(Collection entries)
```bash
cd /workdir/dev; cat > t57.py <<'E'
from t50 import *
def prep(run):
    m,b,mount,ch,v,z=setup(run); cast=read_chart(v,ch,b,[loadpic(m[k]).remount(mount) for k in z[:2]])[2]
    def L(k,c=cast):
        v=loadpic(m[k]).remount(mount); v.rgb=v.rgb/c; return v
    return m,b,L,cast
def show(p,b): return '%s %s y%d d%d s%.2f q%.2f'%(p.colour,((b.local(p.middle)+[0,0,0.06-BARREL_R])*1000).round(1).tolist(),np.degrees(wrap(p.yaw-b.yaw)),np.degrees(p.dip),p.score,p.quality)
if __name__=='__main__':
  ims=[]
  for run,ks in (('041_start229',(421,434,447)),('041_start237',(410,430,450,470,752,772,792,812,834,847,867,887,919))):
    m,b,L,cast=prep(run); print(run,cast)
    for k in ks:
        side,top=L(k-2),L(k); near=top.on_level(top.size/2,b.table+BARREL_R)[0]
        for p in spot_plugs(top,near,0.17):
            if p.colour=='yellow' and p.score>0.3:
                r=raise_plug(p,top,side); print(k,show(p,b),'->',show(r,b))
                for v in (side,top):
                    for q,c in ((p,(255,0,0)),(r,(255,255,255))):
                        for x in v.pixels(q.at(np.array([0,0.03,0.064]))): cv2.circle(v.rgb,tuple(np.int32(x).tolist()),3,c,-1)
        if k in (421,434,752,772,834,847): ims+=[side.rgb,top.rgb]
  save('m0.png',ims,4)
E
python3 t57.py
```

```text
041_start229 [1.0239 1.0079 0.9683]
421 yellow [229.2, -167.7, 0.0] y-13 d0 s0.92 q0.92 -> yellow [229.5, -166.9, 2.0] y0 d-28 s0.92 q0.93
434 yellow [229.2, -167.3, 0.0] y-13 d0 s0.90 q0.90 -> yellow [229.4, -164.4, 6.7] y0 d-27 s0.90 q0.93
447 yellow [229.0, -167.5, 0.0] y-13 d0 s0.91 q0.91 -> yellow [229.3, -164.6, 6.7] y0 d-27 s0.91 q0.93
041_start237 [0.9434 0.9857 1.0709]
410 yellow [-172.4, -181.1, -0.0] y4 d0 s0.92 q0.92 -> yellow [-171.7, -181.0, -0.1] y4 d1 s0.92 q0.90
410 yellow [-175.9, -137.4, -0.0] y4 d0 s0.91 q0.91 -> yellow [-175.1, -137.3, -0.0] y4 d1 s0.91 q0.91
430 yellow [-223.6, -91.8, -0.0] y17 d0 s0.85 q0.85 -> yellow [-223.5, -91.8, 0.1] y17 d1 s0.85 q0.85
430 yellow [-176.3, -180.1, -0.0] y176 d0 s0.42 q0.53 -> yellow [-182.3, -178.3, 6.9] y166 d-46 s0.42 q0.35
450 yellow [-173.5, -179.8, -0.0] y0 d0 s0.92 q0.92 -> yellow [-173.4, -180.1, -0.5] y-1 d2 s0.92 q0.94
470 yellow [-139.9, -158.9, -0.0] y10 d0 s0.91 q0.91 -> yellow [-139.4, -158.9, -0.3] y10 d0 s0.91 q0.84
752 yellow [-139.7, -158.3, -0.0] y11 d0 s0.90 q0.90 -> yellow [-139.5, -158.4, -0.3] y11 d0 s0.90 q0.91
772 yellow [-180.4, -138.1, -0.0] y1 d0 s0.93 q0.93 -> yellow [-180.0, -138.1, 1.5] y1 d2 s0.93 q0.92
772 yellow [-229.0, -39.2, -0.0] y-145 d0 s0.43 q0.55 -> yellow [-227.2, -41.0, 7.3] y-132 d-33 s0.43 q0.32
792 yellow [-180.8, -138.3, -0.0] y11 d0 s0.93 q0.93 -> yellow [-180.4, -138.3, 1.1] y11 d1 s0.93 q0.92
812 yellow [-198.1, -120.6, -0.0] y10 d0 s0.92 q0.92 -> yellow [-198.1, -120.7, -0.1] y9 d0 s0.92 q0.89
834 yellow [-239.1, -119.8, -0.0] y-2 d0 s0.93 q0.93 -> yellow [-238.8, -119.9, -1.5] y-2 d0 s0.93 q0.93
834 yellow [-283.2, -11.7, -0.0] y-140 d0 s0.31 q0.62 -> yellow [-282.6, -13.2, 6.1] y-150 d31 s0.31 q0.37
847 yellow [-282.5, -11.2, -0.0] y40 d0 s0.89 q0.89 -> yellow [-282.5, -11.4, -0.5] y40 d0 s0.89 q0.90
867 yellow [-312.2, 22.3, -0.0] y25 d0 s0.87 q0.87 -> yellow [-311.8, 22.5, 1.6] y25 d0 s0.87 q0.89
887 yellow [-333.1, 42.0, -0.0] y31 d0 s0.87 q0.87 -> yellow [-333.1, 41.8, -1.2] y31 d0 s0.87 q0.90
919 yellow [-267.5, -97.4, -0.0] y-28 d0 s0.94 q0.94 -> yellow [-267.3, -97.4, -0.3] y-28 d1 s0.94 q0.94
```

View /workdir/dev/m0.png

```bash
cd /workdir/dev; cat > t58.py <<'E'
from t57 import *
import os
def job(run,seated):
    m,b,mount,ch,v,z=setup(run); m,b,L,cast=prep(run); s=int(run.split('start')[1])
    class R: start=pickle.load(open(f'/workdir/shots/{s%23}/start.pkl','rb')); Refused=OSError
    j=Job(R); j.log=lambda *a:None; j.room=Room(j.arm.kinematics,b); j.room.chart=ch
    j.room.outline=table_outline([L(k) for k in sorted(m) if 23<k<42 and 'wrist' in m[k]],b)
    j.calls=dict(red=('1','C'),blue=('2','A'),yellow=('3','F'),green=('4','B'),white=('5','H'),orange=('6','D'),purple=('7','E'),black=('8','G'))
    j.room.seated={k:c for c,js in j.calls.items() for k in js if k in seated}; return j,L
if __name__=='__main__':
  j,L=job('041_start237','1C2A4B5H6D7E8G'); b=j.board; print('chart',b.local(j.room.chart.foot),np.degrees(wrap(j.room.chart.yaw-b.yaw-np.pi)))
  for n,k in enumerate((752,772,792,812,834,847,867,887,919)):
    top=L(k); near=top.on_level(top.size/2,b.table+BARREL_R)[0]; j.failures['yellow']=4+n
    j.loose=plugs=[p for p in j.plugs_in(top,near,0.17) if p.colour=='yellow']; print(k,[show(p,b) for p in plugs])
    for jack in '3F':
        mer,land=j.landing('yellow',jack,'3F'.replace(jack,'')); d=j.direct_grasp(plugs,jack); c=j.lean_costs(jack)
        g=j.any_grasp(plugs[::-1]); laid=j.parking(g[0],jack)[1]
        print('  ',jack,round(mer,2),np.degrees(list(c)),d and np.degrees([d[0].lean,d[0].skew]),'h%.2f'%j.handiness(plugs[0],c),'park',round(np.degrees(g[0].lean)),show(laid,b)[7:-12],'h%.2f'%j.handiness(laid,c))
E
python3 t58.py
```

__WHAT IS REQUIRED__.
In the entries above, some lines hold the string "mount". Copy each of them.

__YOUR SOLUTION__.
    m,b,mount,ch,v,z=setup(run); cast=read_chart(v,ch,b,[loadpic(m[k]).remount(mount) for k in z[:2]])[2]
        v=loadpic(m[k]).remount(mount); v.rgb=v.rgb/c; return v
    m,b,mount,ch,v,z=setup(run); m,b,L,cast=prep(run); s=int(run.split('start')[1])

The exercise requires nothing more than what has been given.